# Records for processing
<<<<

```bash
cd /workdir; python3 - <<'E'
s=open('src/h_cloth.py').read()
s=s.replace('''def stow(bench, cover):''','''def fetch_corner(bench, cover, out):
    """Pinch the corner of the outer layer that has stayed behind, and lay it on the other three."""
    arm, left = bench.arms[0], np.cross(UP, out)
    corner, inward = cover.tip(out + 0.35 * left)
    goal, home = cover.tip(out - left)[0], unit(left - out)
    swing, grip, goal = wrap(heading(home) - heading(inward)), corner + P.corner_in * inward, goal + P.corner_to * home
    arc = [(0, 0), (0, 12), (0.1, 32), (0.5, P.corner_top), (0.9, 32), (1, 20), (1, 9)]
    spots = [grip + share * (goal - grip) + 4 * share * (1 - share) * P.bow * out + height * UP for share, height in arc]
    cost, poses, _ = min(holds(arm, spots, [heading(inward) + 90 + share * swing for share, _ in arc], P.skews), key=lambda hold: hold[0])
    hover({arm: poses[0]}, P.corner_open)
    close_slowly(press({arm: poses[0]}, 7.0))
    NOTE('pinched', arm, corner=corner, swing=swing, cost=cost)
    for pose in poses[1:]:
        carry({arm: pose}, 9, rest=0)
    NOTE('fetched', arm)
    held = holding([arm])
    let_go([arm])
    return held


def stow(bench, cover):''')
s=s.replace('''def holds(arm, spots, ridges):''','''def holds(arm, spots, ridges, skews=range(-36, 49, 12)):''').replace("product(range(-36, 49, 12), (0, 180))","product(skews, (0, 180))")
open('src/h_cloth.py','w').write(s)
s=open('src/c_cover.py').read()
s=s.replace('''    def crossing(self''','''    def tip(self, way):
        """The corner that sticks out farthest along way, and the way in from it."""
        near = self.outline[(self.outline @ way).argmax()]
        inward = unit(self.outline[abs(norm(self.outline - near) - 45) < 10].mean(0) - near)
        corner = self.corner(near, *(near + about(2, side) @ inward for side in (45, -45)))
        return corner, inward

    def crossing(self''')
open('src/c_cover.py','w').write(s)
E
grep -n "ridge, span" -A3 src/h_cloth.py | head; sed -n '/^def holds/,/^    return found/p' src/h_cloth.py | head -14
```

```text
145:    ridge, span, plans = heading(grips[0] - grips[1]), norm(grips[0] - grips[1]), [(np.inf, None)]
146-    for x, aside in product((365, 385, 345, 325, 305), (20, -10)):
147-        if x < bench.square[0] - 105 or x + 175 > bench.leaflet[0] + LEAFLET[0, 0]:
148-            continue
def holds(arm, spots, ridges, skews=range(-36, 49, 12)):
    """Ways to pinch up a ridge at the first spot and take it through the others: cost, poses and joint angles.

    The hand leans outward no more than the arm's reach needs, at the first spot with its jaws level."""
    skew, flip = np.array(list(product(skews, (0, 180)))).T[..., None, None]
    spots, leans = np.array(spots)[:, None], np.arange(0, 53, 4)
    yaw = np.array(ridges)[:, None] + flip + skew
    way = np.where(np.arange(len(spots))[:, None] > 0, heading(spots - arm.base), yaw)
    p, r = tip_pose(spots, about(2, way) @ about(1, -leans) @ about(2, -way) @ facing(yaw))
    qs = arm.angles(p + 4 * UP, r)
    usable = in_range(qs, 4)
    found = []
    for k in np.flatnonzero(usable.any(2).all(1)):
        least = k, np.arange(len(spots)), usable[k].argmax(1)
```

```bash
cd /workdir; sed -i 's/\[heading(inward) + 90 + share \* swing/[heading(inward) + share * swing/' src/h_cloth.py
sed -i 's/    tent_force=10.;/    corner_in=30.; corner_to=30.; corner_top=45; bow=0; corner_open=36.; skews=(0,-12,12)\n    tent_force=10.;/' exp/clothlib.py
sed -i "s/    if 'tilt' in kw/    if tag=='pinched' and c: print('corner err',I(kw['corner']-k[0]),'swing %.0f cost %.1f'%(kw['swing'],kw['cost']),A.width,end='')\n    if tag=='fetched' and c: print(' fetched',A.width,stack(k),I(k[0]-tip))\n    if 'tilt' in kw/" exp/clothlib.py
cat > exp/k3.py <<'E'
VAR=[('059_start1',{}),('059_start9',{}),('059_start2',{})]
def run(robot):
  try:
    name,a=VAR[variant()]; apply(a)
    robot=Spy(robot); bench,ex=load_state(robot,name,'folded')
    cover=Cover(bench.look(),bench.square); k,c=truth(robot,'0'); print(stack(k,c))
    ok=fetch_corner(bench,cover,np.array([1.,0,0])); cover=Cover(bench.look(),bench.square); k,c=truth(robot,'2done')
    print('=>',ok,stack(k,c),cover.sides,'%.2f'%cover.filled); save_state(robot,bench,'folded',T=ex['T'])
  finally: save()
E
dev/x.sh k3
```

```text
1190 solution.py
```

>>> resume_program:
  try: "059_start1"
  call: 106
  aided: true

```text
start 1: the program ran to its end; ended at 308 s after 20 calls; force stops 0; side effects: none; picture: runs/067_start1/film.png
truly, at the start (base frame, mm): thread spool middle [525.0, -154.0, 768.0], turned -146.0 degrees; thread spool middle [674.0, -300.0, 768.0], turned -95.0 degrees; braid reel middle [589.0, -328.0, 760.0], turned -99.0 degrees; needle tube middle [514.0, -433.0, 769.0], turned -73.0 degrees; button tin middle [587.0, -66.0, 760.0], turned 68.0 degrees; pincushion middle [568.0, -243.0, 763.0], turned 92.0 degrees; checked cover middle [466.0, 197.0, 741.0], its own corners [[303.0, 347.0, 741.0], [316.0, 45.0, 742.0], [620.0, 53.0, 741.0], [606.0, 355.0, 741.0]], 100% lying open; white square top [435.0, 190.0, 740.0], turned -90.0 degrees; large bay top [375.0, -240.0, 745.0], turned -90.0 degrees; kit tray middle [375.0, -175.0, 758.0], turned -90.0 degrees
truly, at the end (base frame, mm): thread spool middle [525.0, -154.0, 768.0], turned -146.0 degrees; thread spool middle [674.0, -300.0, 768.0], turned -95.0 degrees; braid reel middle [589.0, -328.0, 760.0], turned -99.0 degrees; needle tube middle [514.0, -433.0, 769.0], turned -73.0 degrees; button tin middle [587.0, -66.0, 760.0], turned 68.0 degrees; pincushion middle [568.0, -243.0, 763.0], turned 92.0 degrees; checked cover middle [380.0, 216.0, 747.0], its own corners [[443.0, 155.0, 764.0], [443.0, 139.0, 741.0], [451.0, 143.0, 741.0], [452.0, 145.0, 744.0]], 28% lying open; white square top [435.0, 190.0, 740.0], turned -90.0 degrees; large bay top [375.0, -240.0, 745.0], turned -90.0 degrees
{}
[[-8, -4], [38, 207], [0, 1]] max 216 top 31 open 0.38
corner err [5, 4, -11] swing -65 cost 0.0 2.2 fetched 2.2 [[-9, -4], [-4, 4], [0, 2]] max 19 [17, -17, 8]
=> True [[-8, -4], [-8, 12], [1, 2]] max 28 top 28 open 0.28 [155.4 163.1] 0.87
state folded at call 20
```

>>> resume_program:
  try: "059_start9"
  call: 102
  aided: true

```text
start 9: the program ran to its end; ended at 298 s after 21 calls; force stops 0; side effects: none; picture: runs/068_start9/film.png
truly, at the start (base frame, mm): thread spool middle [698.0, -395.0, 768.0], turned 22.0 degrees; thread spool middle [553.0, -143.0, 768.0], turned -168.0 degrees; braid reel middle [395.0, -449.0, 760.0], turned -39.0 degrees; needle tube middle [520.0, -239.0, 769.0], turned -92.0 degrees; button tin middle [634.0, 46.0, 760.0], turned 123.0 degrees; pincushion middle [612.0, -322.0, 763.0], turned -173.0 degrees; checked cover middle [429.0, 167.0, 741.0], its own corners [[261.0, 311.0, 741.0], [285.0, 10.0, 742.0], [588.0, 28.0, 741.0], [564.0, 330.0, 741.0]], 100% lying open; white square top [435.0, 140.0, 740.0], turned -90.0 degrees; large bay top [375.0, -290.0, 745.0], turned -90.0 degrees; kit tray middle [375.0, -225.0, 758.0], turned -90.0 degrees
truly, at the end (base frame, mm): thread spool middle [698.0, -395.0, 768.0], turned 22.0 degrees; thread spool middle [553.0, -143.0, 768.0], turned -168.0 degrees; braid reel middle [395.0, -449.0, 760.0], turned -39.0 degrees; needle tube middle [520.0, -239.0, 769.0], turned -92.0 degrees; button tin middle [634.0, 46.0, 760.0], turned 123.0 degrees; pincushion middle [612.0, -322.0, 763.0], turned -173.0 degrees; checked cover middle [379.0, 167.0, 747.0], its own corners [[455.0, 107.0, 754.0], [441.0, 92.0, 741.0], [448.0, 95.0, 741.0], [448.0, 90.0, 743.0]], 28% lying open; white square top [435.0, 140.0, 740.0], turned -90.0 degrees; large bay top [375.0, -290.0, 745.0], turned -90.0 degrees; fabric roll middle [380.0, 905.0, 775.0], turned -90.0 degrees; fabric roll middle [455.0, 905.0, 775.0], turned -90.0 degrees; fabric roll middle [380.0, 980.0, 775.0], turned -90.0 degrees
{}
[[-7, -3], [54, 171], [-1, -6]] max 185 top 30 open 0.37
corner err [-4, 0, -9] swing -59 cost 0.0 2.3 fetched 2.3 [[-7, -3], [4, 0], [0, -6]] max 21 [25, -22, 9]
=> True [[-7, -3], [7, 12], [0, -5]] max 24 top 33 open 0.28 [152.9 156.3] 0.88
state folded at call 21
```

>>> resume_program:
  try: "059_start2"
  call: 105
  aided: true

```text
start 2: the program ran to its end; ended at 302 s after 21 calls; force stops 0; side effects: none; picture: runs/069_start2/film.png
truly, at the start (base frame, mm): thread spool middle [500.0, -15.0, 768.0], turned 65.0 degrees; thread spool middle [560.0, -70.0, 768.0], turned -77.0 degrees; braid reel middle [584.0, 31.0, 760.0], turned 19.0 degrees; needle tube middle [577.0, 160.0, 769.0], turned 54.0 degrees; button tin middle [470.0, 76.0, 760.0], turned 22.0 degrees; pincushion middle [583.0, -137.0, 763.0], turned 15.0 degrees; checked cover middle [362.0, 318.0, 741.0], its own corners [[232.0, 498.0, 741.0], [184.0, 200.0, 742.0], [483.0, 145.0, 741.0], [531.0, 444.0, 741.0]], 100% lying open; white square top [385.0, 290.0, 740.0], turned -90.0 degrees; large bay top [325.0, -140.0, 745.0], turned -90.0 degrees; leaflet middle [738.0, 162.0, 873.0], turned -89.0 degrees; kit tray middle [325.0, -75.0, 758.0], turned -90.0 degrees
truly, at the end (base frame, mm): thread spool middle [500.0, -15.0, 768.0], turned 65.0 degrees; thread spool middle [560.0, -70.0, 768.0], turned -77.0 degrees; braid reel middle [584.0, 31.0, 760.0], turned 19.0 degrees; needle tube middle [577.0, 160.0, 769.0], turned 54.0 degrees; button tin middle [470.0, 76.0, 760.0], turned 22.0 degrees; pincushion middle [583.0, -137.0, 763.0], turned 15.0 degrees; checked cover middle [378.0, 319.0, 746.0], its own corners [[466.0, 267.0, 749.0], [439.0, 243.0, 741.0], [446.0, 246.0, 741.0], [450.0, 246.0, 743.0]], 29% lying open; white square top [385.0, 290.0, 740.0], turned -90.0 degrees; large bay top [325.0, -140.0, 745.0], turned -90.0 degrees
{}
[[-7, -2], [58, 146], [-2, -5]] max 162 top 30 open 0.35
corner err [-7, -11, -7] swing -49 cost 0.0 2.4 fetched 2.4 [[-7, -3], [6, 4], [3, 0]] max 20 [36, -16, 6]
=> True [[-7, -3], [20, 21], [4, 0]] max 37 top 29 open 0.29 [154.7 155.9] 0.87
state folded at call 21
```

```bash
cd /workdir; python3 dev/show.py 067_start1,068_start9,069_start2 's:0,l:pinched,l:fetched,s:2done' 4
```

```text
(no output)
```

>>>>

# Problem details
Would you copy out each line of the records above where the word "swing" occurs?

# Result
    swing, grip, goal = wrap(heading(home) - heading(inward)), corner + P.corner_in * inward, goal + P.corner_to * home
    cost, poses, _ = min(holds(arm, spots, [heading(inward) + 90 + share * swing for share, _ in arc], P.skews), key=lambda hold: hold[0])
    NOTE('pinched', arm, corner=corner, swing=swing, cost=cost)
cd /workdir; sed -i 's/\[heading(inward) + 90 + share \* swing/[heading(inward) + share * swing/' src/h_cloth.py
sed -i "s/    if 'tilt' in kw/    if tag=='pinched' and c: print('corner err',I(kw['corner']-k[0]),'swing %.0f cost %.1f'%(kw['swing'],kw['cost']),A.width,end='')\n    if tag=='fetched' and c: print(' fetched',A.width,stack(k),I(k[0]-tip))\n    if 'tilt' in kw/" exp/clothlib.py
corner err [5, 4, -11] swing -65 cost 0.0 2.2 fetched 2.2 [[-9, -4], [-4, 4], [0, 2]] max 19 [17, -17, 8]
corner err [-4, 0, -9] swing -59 cost 0.0 2.3 fetched 2.3 [[-7, -3], [4, 0], [0, -6]] max 21 [25, -22, 9]
corner err [-7, -11, -7] swing -49 cost 0.0 2.4 fetched 2.4 [[-7, -3], [6, 4], [3, 0]] max 20 [36, -16, 6]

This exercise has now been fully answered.